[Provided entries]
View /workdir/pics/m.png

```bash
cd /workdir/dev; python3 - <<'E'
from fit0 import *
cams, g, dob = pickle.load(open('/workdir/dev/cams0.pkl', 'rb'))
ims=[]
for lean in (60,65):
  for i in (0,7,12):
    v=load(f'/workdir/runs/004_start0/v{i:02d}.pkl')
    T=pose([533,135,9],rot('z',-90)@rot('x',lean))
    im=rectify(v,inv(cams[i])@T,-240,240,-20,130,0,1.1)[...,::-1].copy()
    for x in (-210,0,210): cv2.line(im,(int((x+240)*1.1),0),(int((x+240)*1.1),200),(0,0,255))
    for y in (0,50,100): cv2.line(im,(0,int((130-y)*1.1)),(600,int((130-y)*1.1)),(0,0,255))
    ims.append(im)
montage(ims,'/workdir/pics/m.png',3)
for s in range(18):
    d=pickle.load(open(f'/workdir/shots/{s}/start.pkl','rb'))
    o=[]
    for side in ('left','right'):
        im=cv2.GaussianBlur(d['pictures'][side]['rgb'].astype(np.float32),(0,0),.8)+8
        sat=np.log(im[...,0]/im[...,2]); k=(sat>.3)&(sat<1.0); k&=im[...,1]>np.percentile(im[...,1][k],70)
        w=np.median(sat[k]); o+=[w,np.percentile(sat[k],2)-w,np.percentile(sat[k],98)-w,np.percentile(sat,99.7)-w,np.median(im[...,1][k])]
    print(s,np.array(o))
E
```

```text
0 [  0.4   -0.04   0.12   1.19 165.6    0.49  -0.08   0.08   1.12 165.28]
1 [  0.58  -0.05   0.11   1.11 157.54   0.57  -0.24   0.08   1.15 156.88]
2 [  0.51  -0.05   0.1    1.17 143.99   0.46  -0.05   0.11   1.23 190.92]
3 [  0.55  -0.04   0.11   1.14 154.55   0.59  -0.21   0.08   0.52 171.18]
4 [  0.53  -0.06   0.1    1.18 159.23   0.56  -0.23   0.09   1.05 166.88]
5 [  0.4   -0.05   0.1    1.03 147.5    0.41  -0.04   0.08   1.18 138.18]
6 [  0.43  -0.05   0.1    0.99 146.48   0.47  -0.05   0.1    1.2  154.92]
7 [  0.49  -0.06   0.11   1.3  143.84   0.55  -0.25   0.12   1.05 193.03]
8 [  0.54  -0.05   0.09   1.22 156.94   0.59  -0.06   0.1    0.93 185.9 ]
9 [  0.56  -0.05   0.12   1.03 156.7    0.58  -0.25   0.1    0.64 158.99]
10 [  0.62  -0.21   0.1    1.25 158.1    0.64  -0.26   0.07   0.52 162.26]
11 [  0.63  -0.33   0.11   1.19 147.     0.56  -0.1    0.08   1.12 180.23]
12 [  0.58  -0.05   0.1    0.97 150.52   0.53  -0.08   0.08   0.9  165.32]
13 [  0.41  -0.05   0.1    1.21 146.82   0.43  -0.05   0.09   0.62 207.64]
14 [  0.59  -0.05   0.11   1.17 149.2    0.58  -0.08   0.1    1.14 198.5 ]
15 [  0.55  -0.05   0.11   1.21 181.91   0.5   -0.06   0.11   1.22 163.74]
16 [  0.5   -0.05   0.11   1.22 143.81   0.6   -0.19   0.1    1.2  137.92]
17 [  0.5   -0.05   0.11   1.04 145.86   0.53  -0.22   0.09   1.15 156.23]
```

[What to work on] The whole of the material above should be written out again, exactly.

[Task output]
View /workdir/pics/m.png

```bash
cd /workdir/dev; python3 - <<'E'
from fit0 import *
cams, g, dob = pickle.load(open('/workdir/dev/cams0.pkl', 'rb'))
ims=[]
for lean in (60,65):
  for i in (0,7,12):
    v=load(f'/workdir/runs/004_start0/v{i:02d}.pkl')
    T=pose([533,135,9],rot('z',-90)@rot('x',lean))
    im=rectify(v,inv(cams[i])@T,-240,240,-20,130,0,1.1)[...,::-1].copy()
    for x in (-210,0,210): cv2.line(im,(int((x+240)*1.1),0),(int((x+240)*1.1),200),(0,0,255))
    for y in (0,50,100): cv2.line(im,(0,int((130-y)*1.1)),(600,int((130-y)*1.1)),(0,0,255))
    ims.append(im)
montage(ims,'/workdir/pics/m.png',3)
for s in range(18):
    d=pickle.load(open(f'/workdir/shots/{s}/start.pkl','rb'))
    o=[]
    for side in ('left','right'):
        im=cv2.GaussianBlur(d['pictures'][side]['rgb'].astype(np.float32),(0,0),.8)+8
        sat=np.log(im[...,0]/im[...,2]); k=(sat>.3)&(sat<1.0); k&=im[...,1]>np.percentile(im[...,1][k],70)
        w=np.median(sat[k]); o+=[w,np.percentile(sat[k],2)-w,np.percentile(sat[k],98)-w,np.percentile(sat,99.7)-w,np.median(im[...,1][k])]
    print(s,np.array(o))
E
```

```text
0 [  0.4   -0.04   0.12   1.19 165.6    0.49  -0.08   0.08   1.12 165.28]
1 [  0.58  -0.05   0.11   1.11 157.54   0.57  -0.24   0.08   1.15 156.88]
2 [  0.51  -0.05   0.1    1.17 143.99   0.46  -0.05   0.11   1.23 190.92]
3 [  0.55  -0.04   0.11   1.14 154.55   0.59  -0.21   0.08   0.52 171.18]
4 [  0.53  -0.06   0.1    1.18 159.23   0.56  -0.23   0.09   1.05 166.88]
5 [  0.4   -0.05   0.1    1.03 147.5    0.41  -0.04   0.08   1.18 138.18]
6 [  0.43  -0.05   0.1    0.99 146.48   0.47  -0.05   0.1    1.2  154.92]
7 [  0.49  -0.06   0.11   1.3  143.84   0.55  -0.25   0.12   1.05 193.03]
8 [  0.54  -0.05   0.09   1.22 156.94   0.59  -0.06   0.1    0.93 185.9 ]
9 [  0.56  -0.05   0.12   1.03 156.7    0.58  -0.25   0.1    0.64 158.99]
10 [  0.62  -0.21   0.1    1.25 158.1    0.64  -0.26   0.07   0.52 162.26]
11 [  0.63  -0.33   0.11   1.19 147.     0.56  -0.1    0.08   1.12 180.23]
12 [  0.58  -0.05   0.1    0.97 150.52   0.53  -0.08   0.08   0.9  165.32]
13 [  0.41  -0.05   0.1    1.21 146.82   0.43  -0.05   0.09   0.62 207.64]
14 [  0.59  -0.05   0.11   1.17 149.2    0.58  -0.08   0.1    1.14 198.5 ]
15 [  0.55  -0.05   0.11   1.21 181.91   0.5   -0.06   0.11   1.22 163.74]
16 [  0.5   -0.05   0.11   1.22 143.81   0.6   -0.19   0.1    1.2  137.92]
17 [  0.5   -0.05   0.11   1.04 145.86   0.53  -0.22   0.09   1.15 156.23]
```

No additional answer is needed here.